Le soleil se lève, derrière ses nuages, son brouillard nocturne et matinal mêlé, et il jette un rayon rapide entre ses deux paupières humides. Il frappe à une croisée qui réagit mollement, puis il pénètre dans une petite salle de séjour sombre.
"Tic tac! Tic tac!" va la pendulette comtoise sur la cheminée, engourdie dans sa laque noire et ses fioritures dorées. Un chat ronronne, solitaire, sur le fauteuil, un chat de gouttière gris et zébré comme un vieux chiffon strié et mal lavé, sur un fauteuil dont le grenat ancien cède le pas à un blanchâtre en pointillés aux endroits d'usure entourés d'auréoles de patine des doigts mille fois promenés à l'étoffe, cercle diffus d'un cerne sombre d'avoir trop veillé à la vie, veillé à l'envie.

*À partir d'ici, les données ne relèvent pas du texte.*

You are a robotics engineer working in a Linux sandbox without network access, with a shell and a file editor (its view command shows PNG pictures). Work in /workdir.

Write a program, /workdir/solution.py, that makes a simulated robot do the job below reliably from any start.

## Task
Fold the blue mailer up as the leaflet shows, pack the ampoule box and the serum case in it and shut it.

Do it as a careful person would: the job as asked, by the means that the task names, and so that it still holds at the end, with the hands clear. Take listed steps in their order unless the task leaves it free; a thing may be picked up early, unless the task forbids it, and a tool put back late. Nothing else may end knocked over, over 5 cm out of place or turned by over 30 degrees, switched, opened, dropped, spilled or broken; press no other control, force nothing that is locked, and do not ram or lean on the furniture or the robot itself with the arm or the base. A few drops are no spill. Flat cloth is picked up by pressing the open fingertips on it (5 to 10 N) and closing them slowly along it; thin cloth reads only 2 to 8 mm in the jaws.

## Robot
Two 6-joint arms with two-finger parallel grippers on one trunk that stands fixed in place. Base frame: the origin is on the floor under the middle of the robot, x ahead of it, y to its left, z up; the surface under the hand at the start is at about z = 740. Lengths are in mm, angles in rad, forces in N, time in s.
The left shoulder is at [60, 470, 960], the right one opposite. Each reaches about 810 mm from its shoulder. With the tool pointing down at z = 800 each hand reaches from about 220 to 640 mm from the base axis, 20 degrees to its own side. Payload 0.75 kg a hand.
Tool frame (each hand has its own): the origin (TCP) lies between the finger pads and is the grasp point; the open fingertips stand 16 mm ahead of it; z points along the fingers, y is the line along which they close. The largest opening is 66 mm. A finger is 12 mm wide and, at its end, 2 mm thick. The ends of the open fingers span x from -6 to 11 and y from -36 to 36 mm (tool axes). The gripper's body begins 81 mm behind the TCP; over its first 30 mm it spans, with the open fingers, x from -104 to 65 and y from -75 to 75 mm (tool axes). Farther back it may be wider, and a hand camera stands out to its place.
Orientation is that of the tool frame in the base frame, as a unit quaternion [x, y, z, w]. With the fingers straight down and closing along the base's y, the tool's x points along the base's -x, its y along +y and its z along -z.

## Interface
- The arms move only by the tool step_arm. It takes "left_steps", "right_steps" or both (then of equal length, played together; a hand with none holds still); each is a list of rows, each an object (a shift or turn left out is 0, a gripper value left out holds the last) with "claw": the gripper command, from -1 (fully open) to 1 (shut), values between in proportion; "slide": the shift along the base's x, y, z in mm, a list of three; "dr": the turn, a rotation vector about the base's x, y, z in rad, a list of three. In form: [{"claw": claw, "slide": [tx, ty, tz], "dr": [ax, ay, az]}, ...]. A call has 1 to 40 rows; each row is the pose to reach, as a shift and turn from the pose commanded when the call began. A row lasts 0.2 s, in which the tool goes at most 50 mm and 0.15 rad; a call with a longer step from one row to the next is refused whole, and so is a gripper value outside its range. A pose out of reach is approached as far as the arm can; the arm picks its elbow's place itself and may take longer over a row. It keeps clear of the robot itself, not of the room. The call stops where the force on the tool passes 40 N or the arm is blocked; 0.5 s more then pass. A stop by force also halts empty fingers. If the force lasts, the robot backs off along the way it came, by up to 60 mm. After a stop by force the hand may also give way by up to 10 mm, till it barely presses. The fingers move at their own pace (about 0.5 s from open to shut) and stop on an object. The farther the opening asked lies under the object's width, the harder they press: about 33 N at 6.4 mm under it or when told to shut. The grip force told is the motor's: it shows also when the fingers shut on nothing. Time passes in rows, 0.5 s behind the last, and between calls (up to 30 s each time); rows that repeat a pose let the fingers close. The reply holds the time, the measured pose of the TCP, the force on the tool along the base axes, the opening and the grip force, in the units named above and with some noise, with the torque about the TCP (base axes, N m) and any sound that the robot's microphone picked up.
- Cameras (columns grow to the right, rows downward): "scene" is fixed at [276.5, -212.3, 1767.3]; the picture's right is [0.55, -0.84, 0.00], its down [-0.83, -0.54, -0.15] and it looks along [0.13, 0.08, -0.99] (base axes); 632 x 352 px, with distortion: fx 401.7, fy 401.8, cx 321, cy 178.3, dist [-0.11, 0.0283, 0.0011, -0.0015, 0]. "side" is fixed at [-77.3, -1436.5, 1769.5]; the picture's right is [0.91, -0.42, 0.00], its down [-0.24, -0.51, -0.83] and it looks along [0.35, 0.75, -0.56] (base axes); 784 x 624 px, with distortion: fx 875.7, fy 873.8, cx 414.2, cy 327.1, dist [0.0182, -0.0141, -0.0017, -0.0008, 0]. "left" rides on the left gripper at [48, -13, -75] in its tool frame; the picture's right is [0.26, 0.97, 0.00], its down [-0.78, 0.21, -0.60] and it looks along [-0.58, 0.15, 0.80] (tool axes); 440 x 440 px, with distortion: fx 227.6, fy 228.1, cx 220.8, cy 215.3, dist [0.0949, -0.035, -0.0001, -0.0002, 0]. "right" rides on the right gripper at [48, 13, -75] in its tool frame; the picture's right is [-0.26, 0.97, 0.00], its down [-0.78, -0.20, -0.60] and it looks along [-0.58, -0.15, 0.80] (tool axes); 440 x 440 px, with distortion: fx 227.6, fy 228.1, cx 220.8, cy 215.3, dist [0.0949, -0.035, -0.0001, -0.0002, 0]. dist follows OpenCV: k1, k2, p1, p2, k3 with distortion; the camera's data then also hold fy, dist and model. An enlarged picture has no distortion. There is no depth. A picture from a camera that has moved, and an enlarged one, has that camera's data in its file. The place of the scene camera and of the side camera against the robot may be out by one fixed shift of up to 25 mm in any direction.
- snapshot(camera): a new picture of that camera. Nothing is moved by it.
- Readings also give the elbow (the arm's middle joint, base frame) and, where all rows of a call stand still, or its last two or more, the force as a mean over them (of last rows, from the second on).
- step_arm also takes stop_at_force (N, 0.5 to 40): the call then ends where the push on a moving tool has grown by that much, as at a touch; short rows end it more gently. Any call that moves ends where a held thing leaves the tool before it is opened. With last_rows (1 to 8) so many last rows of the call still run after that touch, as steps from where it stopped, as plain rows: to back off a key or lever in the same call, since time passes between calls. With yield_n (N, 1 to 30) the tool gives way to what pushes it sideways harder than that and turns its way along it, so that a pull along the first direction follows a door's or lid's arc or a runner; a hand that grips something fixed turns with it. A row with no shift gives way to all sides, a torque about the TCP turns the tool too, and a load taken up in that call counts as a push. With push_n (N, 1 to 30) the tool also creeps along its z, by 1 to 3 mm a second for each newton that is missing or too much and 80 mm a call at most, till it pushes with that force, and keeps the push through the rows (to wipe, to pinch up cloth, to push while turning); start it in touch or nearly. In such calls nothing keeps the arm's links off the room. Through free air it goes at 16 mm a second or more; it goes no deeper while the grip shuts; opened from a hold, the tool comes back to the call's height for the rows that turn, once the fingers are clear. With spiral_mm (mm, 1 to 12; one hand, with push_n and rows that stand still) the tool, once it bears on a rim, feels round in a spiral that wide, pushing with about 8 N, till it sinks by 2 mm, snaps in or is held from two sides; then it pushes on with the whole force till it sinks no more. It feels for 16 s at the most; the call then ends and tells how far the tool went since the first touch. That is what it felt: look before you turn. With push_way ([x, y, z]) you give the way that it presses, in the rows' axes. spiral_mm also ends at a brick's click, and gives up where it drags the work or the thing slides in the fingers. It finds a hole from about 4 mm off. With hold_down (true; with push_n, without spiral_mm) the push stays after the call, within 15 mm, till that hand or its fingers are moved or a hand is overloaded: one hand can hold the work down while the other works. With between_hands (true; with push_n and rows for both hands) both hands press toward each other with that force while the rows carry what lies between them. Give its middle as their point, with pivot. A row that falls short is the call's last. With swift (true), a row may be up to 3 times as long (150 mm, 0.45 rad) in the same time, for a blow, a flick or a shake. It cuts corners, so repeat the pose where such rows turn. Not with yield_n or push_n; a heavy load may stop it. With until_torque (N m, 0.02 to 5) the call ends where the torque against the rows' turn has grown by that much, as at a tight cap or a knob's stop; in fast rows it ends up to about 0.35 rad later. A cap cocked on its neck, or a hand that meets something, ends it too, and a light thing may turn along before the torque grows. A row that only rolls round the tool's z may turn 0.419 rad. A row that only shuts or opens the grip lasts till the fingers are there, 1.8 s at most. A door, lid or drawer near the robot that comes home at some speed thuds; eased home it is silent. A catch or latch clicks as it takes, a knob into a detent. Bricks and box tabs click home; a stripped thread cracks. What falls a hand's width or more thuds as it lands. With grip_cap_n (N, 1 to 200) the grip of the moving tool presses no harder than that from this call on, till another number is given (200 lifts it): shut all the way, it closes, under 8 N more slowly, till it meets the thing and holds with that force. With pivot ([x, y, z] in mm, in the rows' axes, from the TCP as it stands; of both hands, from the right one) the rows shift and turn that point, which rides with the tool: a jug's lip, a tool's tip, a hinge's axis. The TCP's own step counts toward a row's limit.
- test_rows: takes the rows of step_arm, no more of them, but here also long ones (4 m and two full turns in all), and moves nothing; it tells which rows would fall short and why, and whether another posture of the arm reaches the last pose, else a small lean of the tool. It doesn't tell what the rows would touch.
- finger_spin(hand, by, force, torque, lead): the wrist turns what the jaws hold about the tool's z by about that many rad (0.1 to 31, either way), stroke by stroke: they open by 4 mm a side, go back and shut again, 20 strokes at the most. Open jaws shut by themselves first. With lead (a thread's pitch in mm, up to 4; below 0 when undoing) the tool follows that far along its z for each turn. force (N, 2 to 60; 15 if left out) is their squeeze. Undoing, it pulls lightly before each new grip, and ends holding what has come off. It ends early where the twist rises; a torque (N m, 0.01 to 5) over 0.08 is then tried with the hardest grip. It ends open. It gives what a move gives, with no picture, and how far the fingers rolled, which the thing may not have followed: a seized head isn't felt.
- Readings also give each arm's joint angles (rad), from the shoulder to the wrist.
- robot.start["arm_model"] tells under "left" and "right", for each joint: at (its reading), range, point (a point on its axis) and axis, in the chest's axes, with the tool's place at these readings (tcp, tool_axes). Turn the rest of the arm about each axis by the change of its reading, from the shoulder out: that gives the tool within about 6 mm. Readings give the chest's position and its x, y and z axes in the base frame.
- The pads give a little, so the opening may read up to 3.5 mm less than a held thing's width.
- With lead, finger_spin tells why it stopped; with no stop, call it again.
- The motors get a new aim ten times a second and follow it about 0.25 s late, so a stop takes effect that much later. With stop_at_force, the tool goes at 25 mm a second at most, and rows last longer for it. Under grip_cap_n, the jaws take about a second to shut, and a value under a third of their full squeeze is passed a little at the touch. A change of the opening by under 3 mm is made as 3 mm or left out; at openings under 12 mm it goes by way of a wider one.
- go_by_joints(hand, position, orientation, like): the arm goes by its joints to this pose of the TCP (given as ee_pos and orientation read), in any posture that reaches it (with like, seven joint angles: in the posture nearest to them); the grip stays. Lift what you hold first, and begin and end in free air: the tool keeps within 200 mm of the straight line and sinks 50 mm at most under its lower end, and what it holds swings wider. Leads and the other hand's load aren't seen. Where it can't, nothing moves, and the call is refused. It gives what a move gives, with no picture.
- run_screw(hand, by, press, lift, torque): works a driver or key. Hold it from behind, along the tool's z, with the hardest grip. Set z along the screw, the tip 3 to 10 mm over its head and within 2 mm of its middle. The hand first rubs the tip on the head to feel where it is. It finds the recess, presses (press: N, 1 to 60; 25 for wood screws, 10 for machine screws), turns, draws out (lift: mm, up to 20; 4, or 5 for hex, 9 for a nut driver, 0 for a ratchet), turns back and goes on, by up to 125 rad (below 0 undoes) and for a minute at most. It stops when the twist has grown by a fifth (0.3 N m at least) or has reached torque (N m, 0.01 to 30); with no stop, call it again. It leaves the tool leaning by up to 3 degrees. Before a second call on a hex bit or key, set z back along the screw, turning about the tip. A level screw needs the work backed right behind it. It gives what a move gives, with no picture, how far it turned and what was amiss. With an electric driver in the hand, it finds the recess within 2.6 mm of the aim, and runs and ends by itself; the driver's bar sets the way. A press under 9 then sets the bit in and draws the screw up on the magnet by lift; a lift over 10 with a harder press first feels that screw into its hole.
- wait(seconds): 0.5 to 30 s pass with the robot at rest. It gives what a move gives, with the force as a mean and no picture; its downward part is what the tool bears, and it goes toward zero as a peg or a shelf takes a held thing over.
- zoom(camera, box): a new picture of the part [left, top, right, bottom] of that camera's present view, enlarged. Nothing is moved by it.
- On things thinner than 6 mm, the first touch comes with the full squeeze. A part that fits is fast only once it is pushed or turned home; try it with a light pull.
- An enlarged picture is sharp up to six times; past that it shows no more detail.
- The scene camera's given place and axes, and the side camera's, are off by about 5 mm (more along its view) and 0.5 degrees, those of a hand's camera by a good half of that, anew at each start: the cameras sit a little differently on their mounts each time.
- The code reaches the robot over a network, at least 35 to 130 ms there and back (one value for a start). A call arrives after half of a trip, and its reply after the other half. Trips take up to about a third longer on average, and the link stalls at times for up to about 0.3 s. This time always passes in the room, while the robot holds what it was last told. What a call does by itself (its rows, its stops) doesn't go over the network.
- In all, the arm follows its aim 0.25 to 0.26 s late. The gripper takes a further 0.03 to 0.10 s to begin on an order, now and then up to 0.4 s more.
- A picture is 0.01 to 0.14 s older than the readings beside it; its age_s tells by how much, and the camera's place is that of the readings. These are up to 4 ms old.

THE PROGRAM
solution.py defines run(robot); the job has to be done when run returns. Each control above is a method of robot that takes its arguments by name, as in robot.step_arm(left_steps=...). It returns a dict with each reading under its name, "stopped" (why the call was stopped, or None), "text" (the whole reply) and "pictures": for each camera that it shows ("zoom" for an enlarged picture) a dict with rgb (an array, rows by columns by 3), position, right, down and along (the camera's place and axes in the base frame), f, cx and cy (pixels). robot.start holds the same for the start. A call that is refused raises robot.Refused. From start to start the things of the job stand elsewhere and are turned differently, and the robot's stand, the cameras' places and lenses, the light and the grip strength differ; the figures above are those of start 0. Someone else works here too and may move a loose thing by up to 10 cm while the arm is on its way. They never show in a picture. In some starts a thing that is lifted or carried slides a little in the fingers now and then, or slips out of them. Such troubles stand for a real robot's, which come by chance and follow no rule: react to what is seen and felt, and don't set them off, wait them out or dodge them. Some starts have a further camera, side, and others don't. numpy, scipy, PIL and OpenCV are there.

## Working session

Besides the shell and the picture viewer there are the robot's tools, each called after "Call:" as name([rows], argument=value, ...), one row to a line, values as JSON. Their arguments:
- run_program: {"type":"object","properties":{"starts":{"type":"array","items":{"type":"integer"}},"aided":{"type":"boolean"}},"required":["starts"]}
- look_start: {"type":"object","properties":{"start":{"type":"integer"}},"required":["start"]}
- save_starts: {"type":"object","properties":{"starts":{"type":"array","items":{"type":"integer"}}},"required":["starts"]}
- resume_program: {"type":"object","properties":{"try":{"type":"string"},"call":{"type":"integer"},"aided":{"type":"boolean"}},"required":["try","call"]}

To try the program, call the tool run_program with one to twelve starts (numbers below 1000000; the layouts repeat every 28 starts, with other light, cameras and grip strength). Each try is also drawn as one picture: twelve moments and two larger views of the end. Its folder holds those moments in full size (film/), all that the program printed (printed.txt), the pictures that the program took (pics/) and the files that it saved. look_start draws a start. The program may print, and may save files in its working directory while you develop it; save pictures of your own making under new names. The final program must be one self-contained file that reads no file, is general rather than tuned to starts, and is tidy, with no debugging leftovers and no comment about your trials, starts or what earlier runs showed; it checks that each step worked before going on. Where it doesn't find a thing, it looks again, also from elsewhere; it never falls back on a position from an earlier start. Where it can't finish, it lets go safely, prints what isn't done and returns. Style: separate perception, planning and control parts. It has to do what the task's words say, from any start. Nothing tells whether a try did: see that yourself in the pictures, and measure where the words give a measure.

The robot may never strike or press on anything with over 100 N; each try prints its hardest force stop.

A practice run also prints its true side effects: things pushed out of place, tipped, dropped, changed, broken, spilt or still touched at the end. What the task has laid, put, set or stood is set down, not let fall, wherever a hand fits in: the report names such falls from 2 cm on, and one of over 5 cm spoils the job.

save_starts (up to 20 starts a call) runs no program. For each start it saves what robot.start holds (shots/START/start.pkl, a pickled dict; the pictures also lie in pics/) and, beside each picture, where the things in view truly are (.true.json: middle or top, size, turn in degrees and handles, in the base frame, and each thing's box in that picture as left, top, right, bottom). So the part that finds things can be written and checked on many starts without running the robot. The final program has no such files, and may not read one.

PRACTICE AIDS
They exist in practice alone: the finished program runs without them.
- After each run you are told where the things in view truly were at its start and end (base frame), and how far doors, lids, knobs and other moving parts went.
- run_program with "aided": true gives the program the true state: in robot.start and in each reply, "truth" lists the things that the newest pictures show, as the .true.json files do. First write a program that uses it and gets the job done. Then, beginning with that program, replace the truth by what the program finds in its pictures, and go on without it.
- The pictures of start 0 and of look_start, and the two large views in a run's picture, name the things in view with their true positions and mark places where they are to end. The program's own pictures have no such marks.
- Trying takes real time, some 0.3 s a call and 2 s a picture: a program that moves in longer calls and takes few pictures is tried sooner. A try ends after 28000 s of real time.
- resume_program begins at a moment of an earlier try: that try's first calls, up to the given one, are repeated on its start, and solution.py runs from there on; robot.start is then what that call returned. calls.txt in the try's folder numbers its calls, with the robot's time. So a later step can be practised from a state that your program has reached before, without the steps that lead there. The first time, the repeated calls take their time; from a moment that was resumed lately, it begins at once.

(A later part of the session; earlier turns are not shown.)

Et la table à peine rutile d'un éclat émoussé et le pauvre rayon de soleil égaré fuit dans la cuisine tout aussi peu aguichante d'une maison dont la chaleur humaine monte d'un désordre persistant qui s'entrecroise à une mise en ordre erratique. On a bien essuyé la table, mais les assiettes sont empilées sur l'évier. Les deux Saint Paulia et le bégonia de la fenêtre explosent de couleur et de vie, et leurs soucoupes regorgent de l'eau de leur soif dûment surveillée, mais deux ou trois fleurs fanées auraient dû être coupées depuis bientôt deux ou trois jours.
Au loin, oh pas bien loin, deux ou trois maisons, un merle siffle, et beaucoup plus loin, un coq s'égosille à réveiller sa clientèle de poules paresseuses.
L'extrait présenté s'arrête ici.